When it comes to the bottom line, though, the underlying cause for the US antiwar movement's current stasis is that most of its adherents believe in one of this country's basic tenets-a tenet that is ultimately religious in nature. For lack of a more descriptive phrase, we'll call this phenomenon American exceptionalism. On a basic political level, this phenomenon is the belief that, for some reason (America's system of democracy, or maybe its economic superiority), the United States system is not subject to the same contradictions and influences as those of the rest of the world. This belief in American superiority finds its foundation in some of our culture's basic religious and cultural constructs. It's there in the first settlers' belief that they were conducting a special errand into the wilderness to construct a city on a hill in the name of their heavenly father and every single president and wannabe always implores this same heavenly father to "bless America" at the end of every one of his speeches. This is no accident.
It is this belief that gave the Pilgrims their heavenly go-ahead to murder Pequot women and children and it was this belief that gave General Custer his approval to kill as many Sioux as he could. It made the mass murder of Korean and Vietnamese civilians acceptable to the soldiers at No Gun Ri and My Lai and exonerated the officers who tried to hide those and many other war crimes from the world. It gives George Bush the only rationale he needs to continue his crusade against the part of the world that stands in the way of the more mercenary men and women behind his throne as they pursue their project for a new American century. And, most importantly for us, it informs a goodly number of decent Americans in their tentative opposition to those men and women. Consequently, while they may oppose George Bush's approach to Washington's war on the world, they do not necessarily disagree with its goals.
Therefore, they find themselves making the argument that somehow some way; the United States must repair what it has so ruthlessly destroyed in Iraq. If our friends in the movement did not believe in America's essential goodness, its exception to the rules that govern power and the desire for power, than how could they believe that the very same agents that destroyed the country of Iraq would be able to repair it? Indeed, why would such a good country have destroyed another in the first place? These questions raise two of the most obvious contradictions governing the major part of the US antiwar forces. In fact, the antiwar movement is only one of the many places in the US cultural and political arena where such exceptionalism occurs.

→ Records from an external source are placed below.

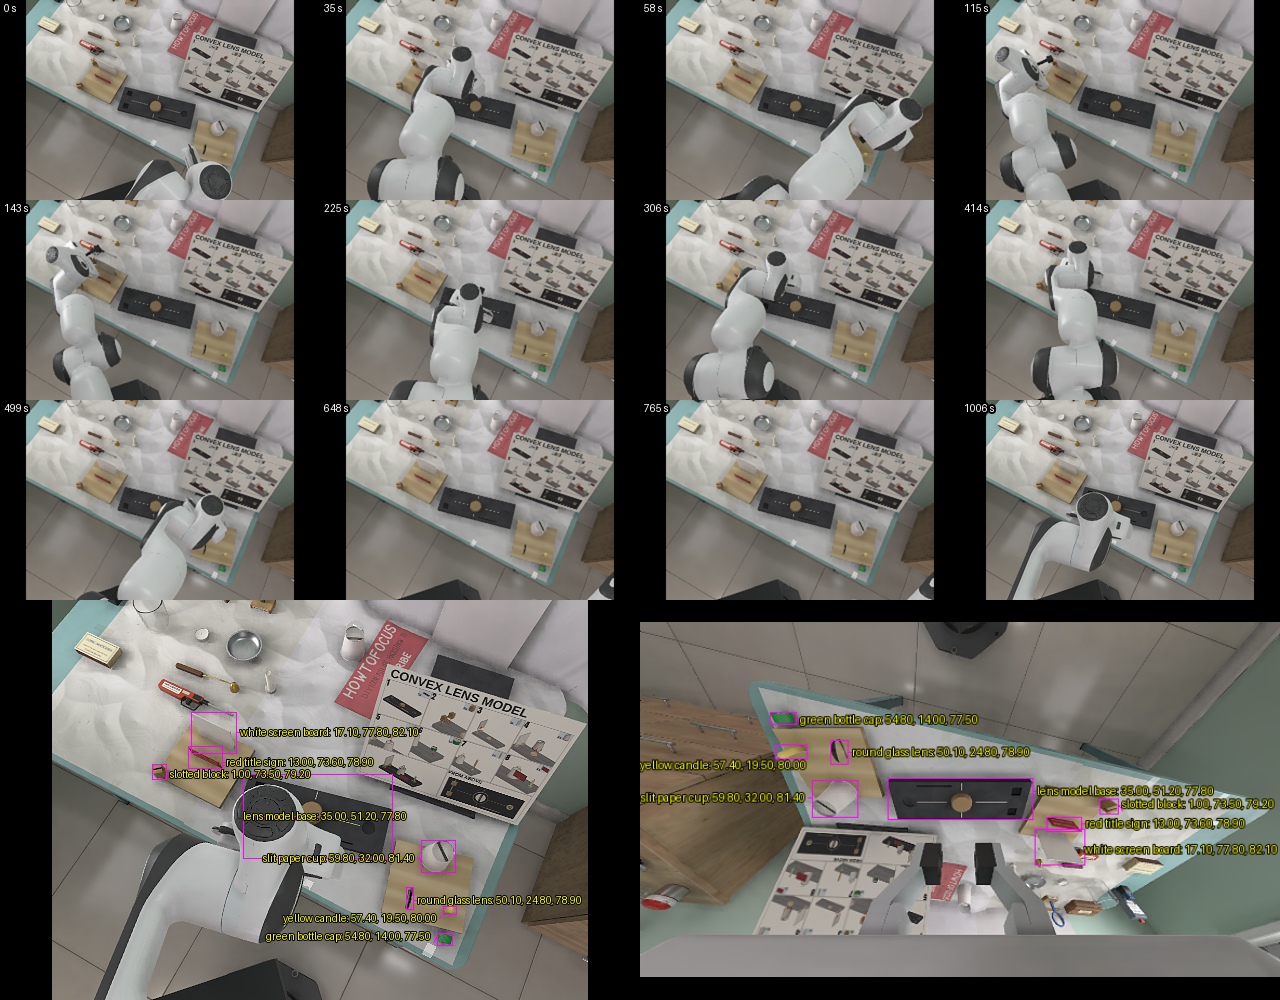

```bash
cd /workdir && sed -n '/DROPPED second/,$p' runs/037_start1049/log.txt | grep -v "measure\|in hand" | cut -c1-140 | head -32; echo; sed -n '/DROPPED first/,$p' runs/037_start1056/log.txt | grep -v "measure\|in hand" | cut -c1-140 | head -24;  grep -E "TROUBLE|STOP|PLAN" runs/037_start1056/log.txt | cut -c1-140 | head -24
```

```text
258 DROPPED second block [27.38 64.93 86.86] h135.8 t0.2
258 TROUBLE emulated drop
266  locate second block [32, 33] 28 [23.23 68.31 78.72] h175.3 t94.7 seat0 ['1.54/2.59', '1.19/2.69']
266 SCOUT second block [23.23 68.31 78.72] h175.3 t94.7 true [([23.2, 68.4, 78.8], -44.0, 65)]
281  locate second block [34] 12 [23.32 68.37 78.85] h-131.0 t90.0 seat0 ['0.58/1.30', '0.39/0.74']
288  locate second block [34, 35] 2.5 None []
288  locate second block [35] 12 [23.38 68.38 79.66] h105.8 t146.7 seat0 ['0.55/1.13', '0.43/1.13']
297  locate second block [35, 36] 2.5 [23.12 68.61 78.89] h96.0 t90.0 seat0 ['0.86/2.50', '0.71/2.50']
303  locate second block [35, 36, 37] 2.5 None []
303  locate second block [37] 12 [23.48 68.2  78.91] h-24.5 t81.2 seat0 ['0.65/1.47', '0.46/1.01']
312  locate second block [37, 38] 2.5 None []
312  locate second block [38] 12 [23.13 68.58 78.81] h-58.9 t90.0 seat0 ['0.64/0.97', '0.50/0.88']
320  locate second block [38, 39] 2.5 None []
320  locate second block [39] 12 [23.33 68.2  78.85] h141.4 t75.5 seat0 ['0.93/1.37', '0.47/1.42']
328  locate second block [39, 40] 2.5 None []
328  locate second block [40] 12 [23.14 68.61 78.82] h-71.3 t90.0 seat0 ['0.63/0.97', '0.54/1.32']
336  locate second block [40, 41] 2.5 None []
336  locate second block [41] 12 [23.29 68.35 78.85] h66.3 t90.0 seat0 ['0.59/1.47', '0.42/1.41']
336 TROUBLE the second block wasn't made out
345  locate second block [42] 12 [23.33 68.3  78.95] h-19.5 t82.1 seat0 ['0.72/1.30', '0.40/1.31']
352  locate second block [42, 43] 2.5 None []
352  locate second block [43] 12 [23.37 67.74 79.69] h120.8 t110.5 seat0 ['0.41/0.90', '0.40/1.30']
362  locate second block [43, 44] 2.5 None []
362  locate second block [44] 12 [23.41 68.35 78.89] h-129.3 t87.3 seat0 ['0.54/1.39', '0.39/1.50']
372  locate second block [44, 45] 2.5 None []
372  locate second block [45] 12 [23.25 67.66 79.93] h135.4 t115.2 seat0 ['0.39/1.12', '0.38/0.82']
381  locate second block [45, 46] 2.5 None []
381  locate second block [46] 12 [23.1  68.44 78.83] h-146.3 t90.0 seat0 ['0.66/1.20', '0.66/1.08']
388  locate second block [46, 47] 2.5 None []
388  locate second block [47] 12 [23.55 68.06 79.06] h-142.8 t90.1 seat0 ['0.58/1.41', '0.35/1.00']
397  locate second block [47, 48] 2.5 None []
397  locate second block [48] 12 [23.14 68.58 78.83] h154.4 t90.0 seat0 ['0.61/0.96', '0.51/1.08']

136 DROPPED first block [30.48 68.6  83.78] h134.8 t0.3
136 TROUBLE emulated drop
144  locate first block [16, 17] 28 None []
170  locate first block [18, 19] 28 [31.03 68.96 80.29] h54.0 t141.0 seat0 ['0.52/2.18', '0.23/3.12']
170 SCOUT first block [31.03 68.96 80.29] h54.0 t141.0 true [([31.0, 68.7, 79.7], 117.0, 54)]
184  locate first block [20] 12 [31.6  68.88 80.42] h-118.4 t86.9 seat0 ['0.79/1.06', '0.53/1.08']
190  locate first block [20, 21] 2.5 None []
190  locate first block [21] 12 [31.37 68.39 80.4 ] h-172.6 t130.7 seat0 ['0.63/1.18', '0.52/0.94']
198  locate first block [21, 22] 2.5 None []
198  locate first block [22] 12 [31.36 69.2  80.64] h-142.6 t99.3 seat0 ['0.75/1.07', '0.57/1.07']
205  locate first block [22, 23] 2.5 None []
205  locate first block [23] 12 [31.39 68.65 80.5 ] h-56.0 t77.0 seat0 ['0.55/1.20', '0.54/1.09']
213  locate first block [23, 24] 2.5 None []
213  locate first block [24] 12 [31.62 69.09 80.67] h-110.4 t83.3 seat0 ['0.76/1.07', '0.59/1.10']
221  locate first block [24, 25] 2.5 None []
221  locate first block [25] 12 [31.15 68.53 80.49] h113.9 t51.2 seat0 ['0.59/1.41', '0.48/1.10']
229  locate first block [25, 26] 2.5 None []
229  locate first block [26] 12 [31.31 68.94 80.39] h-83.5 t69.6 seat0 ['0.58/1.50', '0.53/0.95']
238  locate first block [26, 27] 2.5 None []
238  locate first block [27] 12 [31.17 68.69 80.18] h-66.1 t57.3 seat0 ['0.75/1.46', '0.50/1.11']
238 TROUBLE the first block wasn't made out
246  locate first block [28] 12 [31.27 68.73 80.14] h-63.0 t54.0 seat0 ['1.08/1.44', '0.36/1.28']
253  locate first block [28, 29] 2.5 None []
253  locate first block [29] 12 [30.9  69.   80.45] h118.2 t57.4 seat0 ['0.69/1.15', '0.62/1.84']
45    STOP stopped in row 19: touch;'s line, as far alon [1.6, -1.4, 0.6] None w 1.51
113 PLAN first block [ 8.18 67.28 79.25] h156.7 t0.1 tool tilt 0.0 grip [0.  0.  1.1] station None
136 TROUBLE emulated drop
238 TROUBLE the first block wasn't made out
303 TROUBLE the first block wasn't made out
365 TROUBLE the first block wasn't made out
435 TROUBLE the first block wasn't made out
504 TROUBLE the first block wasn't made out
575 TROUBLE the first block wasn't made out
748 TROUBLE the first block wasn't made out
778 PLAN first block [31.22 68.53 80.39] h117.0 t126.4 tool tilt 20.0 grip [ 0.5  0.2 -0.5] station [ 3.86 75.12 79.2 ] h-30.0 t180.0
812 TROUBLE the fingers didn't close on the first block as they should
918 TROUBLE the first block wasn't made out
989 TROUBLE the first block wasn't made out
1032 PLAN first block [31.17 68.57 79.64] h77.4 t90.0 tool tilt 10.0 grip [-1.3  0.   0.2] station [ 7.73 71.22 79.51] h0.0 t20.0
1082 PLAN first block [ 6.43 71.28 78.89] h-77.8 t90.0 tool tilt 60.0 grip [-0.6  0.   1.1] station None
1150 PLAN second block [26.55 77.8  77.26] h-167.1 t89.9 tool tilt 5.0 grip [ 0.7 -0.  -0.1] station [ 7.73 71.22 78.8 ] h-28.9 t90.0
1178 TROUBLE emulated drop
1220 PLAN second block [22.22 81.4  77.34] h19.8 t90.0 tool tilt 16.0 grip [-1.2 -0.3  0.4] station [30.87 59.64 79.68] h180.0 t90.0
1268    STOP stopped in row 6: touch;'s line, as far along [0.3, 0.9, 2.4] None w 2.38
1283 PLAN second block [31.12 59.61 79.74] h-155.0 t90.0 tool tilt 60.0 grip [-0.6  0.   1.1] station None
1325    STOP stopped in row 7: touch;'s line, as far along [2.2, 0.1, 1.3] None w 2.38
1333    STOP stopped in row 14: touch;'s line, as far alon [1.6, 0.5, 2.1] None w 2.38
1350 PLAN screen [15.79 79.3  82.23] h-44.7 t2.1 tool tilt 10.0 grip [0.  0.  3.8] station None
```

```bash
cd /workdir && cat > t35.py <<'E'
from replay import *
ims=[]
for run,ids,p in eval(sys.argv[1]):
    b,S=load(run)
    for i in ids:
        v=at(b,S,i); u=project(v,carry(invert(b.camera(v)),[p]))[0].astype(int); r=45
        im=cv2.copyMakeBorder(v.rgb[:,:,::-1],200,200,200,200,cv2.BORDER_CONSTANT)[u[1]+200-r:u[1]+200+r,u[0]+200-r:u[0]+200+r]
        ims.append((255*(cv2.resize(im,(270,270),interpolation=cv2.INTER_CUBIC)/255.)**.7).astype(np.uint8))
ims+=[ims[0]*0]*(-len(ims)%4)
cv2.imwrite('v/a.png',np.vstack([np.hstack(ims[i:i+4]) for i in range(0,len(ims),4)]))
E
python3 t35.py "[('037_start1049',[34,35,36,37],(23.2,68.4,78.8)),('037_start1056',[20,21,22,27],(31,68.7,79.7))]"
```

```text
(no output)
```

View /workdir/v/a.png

It can be found in the struggle for equal rights for women, gays and lesbians; and it can be found in the struggle against racism. It is present in the mindset that refuses to support the right to armed struggle by oppressed peoples and it is present in the mindset that perceives other cultures less advanced than that which we have in the United States. . It's even present in the approach progressives take towards our national elections-it's as if our electoral system is beyond reproach, fair beyond criticism and impossible to taint. Because of this misconception, we allow our government to force its version of democracy on people around the world. Then, when these folks either reject our high-minded attempts to enlighten them or, even worse, actually use the electoral processes foisted upon them to elect someone who they want but who opposes US designs, the progressives find themselves as offended by this slight as the neocons.
How to change the movement to a movement that is capable of continuing its pursuit of justice once its right flank is co-opted by the system? At the risk of sounding redundant, study the world, not just the US. Develop an understanding of how capital works and forget the idea that capital ever has good intentions. Capitalism is an economic and political system that has no morals. It is not immoral, nor is it moral. It is amoral. In order to survive, it must expand, either by moving its operations into new regions or by taking over other capitalist ventures and their markets. Usually, the most successful capitalists employ both means. In recent history, the most successful capitalists have been mostly American. The fact that the US spends more money on weaponry and war is directly related to that phenomenon.
America is not a better country than any other. Its citizens and residents are as venal and as great as any others in any other part of the world. The only thing that sets us apart is our wealth. The only reason we have that wealth is because we stole it. God didn't give it to us, nor did any greater American intelligence or know-how. Robbery is what our foreign policy is based on, just like our racial policies. It's not the policies that need to change, but the foundation upon which those policies flourish. Until US activists accept this and give up their conscious and unconscious acceptance of the myth of American exceptionalism, any movement against war, racism, and other ills of our world is bound to fail. Not because it doesn't have the right motivation, but because it doesn't have a radical enough conception of itself and the world it exists in.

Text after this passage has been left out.